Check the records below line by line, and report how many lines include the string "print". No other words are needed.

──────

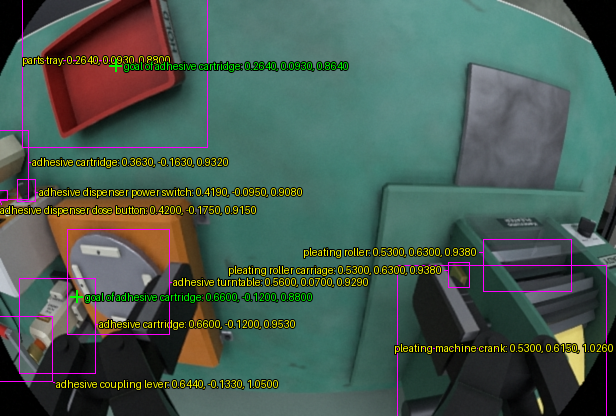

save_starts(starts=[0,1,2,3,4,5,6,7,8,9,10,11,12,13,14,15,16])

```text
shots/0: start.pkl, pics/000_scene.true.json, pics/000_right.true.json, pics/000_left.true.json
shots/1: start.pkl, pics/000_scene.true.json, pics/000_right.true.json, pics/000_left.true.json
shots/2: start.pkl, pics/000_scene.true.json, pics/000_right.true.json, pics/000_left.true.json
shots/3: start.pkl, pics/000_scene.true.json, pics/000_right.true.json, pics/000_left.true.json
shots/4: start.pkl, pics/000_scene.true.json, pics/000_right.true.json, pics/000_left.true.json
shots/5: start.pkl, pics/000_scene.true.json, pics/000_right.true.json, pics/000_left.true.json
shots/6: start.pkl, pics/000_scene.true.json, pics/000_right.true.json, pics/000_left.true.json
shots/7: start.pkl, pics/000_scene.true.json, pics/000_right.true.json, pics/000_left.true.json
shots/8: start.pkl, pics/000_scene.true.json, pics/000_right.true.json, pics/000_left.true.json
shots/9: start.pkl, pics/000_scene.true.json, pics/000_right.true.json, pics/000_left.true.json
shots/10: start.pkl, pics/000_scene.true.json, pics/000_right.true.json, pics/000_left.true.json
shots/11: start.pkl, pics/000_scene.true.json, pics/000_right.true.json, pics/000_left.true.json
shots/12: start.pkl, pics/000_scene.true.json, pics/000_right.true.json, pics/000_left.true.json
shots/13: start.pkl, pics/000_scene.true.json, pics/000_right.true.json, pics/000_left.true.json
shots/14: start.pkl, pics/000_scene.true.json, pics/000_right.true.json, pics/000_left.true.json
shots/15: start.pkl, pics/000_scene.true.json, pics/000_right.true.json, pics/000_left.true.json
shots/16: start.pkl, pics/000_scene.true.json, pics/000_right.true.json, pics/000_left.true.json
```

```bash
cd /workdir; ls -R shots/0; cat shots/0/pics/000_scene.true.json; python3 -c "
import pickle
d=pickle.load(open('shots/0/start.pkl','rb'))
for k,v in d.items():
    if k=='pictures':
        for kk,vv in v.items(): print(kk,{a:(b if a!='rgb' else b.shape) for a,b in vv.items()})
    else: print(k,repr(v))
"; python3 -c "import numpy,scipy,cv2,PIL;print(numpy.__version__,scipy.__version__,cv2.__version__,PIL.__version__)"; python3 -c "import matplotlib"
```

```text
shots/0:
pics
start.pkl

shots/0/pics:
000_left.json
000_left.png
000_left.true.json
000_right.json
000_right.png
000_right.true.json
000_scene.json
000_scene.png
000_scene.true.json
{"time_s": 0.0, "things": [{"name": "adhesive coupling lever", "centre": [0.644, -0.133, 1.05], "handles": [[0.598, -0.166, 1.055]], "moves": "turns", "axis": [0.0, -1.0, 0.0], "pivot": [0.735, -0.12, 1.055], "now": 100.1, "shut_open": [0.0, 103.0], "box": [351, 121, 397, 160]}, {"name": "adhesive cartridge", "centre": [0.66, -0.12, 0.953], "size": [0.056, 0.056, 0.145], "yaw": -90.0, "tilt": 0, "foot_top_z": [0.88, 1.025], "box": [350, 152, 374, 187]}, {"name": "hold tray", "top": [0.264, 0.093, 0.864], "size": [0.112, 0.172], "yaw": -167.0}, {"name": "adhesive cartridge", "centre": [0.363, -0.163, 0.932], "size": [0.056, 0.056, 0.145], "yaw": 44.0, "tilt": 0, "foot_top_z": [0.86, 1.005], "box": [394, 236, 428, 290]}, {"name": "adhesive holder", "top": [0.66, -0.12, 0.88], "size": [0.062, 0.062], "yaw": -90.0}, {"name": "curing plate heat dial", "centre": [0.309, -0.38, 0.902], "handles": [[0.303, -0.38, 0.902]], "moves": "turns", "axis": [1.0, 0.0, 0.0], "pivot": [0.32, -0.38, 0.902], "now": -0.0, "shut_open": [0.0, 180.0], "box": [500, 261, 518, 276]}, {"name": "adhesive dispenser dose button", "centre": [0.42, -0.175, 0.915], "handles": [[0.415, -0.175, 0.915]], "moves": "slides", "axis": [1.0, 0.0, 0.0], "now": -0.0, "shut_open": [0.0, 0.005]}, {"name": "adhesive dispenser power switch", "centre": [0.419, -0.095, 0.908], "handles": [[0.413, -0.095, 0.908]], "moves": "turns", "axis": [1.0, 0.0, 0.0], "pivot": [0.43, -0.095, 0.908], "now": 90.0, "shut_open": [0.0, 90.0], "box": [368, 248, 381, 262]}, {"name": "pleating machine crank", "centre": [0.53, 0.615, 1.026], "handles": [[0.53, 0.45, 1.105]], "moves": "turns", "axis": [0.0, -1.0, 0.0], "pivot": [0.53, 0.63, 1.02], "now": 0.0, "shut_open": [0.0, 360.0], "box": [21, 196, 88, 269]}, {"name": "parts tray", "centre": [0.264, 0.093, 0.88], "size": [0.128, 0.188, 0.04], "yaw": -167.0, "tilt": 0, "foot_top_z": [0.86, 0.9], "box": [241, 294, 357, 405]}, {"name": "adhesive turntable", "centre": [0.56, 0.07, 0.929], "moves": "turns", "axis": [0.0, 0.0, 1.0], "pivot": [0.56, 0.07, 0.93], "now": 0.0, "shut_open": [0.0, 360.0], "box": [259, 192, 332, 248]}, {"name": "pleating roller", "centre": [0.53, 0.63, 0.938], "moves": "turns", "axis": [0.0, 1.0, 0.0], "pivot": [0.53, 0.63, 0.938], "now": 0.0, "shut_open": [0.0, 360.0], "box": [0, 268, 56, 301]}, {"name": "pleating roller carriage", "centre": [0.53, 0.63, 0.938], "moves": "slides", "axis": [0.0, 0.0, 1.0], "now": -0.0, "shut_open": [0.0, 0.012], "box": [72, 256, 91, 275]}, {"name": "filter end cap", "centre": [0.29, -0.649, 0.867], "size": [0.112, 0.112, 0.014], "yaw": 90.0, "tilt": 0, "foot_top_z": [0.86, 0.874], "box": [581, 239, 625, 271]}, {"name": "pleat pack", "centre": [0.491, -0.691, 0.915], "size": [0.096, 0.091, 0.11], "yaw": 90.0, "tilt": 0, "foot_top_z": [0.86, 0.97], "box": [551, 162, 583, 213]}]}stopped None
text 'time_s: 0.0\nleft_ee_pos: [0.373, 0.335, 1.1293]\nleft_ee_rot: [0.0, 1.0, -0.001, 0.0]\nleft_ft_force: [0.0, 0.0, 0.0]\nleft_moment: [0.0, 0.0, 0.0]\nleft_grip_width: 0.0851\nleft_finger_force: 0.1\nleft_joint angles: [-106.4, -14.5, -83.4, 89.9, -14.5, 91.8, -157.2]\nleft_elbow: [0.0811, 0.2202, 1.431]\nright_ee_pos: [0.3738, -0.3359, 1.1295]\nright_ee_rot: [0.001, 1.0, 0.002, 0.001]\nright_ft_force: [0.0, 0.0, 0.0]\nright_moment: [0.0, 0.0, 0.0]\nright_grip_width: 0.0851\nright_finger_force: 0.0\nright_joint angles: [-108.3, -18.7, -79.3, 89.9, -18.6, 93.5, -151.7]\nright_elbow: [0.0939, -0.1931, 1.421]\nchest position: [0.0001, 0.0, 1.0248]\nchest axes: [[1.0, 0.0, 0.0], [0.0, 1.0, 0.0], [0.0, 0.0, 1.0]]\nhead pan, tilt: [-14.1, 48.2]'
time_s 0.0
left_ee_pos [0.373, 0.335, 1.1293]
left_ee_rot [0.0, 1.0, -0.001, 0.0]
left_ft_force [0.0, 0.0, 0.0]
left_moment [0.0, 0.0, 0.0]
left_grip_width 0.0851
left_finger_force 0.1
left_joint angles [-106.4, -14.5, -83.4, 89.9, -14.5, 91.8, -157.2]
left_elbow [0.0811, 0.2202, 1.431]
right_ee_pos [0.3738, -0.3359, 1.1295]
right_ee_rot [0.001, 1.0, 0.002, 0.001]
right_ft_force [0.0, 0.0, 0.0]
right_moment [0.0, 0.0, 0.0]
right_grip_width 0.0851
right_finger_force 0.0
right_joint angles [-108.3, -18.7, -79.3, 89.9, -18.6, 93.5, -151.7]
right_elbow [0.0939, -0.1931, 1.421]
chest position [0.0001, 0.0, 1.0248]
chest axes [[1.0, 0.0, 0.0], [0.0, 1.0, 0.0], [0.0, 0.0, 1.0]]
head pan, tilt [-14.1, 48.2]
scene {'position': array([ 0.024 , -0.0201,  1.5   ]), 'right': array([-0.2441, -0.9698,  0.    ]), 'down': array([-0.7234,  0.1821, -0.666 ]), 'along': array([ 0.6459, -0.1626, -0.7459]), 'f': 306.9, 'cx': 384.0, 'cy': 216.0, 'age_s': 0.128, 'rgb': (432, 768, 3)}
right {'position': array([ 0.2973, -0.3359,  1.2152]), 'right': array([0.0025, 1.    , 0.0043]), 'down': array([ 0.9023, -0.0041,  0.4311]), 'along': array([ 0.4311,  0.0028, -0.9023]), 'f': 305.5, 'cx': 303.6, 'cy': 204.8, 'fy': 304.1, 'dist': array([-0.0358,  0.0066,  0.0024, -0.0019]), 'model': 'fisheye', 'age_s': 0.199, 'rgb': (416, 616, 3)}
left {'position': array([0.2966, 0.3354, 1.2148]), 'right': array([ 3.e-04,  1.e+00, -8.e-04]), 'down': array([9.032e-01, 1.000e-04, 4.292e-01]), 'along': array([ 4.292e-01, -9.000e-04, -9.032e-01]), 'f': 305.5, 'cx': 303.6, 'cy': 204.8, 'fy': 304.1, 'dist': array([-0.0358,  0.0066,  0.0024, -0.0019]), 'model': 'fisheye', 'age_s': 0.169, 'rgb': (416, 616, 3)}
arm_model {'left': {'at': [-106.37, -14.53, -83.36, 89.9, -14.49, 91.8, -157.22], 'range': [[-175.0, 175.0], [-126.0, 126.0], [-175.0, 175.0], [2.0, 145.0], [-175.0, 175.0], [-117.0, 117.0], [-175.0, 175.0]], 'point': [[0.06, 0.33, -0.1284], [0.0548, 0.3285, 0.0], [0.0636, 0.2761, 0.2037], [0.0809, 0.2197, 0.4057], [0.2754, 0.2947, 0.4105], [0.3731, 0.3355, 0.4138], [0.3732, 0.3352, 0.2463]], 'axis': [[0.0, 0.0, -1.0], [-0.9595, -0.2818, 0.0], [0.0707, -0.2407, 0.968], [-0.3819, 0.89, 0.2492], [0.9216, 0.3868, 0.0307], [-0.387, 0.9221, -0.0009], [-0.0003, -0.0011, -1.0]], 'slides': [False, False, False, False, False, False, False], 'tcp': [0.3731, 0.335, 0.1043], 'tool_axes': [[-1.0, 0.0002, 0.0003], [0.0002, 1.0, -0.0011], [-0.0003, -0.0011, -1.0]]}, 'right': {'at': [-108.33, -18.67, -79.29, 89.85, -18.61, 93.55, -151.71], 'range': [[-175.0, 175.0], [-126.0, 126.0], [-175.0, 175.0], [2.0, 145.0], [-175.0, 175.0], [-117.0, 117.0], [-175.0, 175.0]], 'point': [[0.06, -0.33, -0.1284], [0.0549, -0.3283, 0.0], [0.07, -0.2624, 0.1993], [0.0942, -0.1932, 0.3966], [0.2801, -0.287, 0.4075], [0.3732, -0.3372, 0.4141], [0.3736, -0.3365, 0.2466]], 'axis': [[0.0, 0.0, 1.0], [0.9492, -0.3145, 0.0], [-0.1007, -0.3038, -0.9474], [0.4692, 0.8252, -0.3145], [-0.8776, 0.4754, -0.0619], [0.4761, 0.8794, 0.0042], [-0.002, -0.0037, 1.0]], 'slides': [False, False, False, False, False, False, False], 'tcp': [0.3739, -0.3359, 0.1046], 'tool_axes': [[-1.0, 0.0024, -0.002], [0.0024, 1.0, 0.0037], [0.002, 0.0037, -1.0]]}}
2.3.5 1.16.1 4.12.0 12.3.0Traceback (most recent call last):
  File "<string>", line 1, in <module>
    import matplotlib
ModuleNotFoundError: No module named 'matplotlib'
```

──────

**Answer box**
3